Using IX's crystal, Boecius distills a version of the Elixir, but is arrested by Lupo and Klever in a palace coup. Boecius manages to save one drop of the Elixir before Lupo destroys his laboratory and the crystal. From Boecius's notes, Klever determines how to remove IX's armour, and that whoever wears the armour will control the spaceship. Lupo forces the Count to knight Klever, then confines the Count to his quarters. With Boecius as a hostage, Lupo and Klever ride to the spaceship where Klever announces a knightly challenge to IX. IX does not fight, and a disappointed Alba leaves the spaceship. Klever then attacks the spaceship with his lance and flail and claims victory when it flies off. On the way back to the castle, however, IX appears to answer the challenge, having stolen a horse and weapons from the Green Knight. Using his knowledge of IX's suit, Klever manages to remove it, killing IX, then rides off with Lupo to claim the spaceship.

Boecius revives IX with his last drop of the Elixir, which has the side effect of giving him a glowing effect reminiscent of a halo. Klever and Lupo are unable to control the spaceship, which flies into space on autopilot. Alba dresses IX in Klever's armour and they return to the castle with IX, where she and Boecius give IX credit for defeating the dragon and he is hailed as a saint by the people due to his halo. The Count grants IX the promised reward of Alba's hand in marriage and half his land. Klever and Lupo argue as the spaceship continues to fly uncontrollably through deep space.

==Production==
The film had initially a 200 million pesetas budget, and received an additional 50% subsidy. Eventually the budget had to be raised to 300 million, making for a 400 million total (equal to about $4 million USD, adjusted for inflation), the highest in Spanish cinema at the time.

===Casting===
Imanol Arias was initially chosen for the alien's role, and the actor liked the idea, but it was eventually decided that he wasn't suitable for the character. Looking for a more androgynous profile, he was replaced by Miguel Bosé.
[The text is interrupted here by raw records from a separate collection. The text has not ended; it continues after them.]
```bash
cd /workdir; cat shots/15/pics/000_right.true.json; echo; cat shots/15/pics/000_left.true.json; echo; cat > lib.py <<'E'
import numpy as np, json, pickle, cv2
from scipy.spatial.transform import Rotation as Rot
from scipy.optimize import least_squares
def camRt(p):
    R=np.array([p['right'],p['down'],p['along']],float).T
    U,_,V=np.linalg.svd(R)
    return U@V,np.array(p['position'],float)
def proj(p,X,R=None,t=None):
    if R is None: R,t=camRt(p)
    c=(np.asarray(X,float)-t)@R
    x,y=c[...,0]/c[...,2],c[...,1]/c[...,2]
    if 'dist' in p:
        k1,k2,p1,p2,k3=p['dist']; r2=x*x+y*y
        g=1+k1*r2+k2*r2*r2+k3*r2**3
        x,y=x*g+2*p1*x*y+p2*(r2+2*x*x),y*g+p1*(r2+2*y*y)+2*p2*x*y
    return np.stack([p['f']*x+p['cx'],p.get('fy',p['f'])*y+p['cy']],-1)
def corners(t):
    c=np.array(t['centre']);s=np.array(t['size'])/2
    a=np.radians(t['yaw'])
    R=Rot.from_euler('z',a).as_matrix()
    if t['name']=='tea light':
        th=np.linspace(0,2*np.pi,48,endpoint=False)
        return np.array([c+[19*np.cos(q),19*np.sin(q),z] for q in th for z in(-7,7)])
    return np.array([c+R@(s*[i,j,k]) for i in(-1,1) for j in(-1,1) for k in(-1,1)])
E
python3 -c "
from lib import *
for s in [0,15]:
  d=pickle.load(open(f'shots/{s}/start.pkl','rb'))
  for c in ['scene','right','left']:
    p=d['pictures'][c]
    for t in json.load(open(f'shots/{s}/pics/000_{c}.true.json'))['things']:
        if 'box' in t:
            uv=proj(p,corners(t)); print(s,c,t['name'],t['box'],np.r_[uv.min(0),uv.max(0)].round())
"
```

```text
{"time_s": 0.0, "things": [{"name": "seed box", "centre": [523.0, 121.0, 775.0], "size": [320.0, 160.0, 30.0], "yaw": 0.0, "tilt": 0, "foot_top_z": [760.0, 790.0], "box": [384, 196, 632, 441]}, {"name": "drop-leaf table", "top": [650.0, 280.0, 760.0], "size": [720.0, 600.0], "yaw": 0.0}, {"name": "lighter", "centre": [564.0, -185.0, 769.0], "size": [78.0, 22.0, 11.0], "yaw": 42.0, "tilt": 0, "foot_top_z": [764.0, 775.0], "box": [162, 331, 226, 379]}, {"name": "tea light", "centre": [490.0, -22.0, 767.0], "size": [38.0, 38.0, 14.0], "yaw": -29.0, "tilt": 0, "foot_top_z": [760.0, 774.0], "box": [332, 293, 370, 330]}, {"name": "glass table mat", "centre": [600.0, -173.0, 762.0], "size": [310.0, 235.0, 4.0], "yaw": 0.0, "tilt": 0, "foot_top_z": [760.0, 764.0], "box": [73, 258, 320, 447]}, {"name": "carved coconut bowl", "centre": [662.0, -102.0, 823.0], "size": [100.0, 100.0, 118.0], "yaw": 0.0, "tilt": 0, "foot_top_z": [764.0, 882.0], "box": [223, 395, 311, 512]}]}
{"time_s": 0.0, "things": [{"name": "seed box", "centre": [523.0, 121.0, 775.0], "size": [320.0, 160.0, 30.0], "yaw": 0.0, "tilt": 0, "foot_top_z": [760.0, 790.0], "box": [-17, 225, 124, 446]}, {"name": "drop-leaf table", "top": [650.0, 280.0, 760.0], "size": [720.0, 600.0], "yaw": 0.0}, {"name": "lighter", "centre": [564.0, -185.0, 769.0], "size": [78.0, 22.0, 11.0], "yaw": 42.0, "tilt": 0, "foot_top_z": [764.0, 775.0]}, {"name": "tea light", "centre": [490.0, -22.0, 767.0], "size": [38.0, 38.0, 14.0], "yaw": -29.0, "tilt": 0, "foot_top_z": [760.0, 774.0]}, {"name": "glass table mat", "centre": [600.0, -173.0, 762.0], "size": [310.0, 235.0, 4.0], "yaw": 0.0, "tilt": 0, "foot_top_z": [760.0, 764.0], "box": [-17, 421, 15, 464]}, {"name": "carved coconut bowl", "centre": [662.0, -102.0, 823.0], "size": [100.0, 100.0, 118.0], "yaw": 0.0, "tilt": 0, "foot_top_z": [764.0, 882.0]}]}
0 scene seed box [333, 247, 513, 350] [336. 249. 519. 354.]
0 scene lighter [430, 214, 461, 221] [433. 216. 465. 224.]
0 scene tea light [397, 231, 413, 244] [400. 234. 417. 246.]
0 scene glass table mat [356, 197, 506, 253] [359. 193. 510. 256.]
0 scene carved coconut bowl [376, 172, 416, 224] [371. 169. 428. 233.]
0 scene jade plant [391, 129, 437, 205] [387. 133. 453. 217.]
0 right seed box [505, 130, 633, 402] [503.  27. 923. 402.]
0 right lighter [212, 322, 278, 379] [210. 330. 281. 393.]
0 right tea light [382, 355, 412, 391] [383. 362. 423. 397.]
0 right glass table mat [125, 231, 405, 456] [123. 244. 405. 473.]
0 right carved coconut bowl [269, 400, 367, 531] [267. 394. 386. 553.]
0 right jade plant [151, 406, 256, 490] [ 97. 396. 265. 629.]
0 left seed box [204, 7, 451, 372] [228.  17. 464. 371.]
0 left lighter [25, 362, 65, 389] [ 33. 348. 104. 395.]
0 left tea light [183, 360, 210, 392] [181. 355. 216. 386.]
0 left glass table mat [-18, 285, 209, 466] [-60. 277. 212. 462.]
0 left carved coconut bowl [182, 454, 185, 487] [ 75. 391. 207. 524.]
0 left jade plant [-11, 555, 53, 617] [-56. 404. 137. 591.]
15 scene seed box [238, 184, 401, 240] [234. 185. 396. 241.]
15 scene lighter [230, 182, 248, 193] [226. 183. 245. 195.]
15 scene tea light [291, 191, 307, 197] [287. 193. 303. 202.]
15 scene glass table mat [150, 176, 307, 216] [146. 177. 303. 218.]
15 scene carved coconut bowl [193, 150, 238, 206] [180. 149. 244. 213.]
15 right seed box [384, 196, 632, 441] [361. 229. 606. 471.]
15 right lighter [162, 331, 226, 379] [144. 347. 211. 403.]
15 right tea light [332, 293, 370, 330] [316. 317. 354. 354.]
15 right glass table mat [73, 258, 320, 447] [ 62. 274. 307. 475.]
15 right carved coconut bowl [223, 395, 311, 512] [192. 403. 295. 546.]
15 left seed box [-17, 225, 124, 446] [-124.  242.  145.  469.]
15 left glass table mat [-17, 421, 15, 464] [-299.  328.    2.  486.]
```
For alchemist Boecius the staff was interested in signing a former Hollywood star. The producers successively tried to sign Burt Lancaster, Charlton Heston, Kirk Douglas and Robert Mitchum. An agreement with Vincent Price fell through due to surgery, and his agent offered them Klaus Kinski instead.

===Filming===
The film was shot through the province of Girona. The crew was set in Roses, and the Requesens Castle and the volcanic landscape around Olot were used. The shooting is mostly remembered for the tense relationship between Kinski and most of the cast and crew. According to Fernando Colomo, having to wait on a horse for a while angered him for the rest of the entire production and he was disrespectful to everyone except for Miguel Bosé and the Roma people who took care of the animals used in the film.

==Release==
The film was theatrically released in Spain on 20 December 1985. After the film's theatrical run in its native Spain, CineTel Films picked up the film for a US theatrical release in the summer of 1986. However, the film was not released on videocassette in the US until 1992, when it was released by Vidmark Entertainment.

===Reception===
The film was the seventh most attended Spanish film in 1985, far from the box office performance expected to make up for its record budget. The production also resulted in a dispute with the American distributors, which broke off their contract following a delay. Colomo was left with a 50 million pesetas debt that he covered with the gains from his next film, La vida alegre.